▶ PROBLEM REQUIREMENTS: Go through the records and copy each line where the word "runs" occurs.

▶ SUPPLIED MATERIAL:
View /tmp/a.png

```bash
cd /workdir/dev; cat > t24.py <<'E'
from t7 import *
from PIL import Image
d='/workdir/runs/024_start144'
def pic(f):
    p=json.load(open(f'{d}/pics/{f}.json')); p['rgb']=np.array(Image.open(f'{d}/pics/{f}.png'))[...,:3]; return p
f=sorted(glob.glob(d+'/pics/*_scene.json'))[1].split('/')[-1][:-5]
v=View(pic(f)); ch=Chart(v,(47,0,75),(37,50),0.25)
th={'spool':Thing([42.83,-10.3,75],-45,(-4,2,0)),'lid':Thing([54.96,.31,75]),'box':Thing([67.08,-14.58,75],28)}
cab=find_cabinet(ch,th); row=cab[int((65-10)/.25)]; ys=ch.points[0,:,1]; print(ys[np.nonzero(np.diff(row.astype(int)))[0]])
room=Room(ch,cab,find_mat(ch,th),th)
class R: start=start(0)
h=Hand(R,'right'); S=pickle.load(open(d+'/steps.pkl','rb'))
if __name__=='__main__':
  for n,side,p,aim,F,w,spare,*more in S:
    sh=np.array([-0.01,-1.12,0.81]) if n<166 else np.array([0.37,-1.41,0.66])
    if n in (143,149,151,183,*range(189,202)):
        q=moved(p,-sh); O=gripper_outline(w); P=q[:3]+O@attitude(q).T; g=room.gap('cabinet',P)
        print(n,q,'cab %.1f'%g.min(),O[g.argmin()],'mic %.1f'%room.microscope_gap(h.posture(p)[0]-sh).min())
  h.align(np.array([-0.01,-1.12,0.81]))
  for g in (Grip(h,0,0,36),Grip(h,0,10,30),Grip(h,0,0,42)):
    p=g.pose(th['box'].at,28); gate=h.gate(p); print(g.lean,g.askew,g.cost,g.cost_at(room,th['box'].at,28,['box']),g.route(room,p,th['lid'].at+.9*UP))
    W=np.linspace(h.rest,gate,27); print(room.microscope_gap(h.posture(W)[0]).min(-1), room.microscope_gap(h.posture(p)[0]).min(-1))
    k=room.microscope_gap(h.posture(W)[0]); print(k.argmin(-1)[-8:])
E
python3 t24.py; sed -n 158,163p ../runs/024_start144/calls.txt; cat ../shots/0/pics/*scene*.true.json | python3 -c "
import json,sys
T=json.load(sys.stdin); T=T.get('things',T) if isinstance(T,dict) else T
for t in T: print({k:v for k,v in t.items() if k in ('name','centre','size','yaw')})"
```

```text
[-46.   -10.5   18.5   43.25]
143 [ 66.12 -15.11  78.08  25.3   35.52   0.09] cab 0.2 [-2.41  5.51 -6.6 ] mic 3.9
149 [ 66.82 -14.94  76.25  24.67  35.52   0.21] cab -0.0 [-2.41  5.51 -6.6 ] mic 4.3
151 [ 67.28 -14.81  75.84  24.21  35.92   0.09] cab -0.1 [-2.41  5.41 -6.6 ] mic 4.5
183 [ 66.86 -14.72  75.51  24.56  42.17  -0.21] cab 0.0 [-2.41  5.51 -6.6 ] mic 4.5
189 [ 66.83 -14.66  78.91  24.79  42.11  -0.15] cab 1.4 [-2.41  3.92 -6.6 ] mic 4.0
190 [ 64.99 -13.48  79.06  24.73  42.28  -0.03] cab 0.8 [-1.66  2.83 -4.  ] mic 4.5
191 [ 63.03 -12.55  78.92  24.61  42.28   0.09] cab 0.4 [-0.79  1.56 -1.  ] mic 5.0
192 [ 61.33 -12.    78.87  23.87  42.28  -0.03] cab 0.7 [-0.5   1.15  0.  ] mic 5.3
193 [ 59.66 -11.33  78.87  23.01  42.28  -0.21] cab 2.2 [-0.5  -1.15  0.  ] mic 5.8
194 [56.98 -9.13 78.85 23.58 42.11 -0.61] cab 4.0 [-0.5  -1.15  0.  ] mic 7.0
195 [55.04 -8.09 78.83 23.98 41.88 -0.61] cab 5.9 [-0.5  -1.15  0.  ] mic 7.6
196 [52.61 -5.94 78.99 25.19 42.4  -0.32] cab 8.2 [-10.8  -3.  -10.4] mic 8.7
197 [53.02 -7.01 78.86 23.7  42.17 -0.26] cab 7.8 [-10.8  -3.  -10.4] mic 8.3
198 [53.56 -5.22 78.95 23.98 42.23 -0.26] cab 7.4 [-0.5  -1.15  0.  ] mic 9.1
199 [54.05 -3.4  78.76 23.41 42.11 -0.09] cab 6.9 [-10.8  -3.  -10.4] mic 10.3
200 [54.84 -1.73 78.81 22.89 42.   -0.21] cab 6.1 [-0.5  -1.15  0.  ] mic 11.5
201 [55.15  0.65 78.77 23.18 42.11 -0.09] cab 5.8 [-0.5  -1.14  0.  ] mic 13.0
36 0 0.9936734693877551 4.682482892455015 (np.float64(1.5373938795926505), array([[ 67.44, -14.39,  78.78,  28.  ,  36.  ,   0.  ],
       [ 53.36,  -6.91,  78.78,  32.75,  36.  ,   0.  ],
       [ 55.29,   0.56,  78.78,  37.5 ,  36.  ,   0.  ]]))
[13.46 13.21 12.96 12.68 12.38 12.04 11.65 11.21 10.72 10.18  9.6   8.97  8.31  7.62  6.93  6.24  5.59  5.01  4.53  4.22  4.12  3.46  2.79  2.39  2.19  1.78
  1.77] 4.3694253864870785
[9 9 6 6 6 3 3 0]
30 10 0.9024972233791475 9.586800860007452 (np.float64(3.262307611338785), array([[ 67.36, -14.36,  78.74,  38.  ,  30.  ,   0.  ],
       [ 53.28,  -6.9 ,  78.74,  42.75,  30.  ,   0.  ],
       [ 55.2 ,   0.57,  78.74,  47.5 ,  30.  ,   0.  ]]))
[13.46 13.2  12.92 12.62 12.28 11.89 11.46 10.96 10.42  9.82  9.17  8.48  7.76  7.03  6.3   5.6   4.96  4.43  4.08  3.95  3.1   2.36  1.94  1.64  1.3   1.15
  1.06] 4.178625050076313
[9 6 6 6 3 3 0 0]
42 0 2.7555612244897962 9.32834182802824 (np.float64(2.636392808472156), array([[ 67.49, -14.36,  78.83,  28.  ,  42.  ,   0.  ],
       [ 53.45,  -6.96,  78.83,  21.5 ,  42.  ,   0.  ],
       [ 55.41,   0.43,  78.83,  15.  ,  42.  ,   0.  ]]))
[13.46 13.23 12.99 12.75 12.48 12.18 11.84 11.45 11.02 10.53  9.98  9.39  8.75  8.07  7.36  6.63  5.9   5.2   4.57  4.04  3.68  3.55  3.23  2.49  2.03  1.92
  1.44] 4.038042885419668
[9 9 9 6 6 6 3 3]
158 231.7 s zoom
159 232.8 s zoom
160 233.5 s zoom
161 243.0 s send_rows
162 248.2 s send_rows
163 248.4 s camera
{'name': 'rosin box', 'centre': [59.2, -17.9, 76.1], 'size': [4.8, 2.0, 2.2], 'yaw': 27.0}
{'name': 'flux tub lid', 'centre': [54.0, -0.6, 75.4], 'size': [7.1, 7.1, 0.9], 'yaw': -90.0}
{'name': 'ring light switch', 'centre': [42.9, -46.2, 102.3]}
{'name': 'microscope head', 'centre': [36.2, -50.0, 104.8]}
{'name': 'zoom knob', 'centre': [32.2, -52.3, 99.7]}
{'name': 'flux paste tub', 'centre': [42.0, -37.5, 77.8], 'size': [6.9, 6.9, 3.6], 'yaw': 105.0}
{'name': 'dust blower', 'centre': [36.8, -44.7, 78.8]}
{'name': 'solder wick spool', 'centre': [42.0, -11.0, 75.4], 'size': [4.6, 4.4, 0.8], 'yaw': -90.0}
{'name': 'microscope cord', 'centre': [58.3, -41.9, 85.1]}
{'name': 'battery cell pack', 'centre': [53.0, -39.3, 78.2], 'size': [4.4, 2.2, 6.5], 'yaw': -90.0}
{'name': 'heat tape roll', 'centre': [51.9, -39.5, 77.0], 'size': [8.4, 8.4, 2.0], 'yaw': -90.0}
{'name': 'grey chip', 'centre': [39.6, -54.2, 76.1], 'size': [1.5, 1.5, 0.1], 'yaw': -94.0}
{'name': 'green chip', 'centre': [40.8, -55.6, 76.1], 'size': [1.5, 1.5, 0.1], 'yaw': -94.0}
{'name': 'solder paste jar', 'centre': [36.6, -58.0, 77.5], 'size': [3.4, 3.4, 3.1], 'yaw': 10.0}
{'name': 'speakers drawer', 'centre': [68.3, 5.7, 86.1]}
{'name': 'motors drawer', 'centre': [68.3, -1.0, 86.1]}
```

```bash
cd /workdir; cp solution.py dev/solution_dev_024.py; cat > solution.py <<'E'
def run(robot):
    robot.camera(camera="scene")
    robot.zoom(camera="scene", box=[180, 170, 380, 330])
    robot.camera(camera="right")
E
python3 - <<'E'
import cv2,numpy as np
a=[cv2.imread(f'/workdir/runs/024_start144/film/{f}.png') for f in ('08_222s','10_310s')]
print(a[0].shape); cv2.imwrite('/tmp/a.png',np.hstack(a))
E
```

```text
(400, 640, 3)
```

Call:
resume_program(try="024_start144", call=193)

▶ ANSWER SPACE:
d='/workdir/runs/024_start144'
python3 t24.py; sed -n 158,163p ../runs/024_start144/calls.txt; cat ../shots/0/pics/*scene*.true.json | python3 -c "
a=[cv2.imread(f'/workdir/runs/024_start144/film/{f}.png') for f in ('08_222s','10_310s')]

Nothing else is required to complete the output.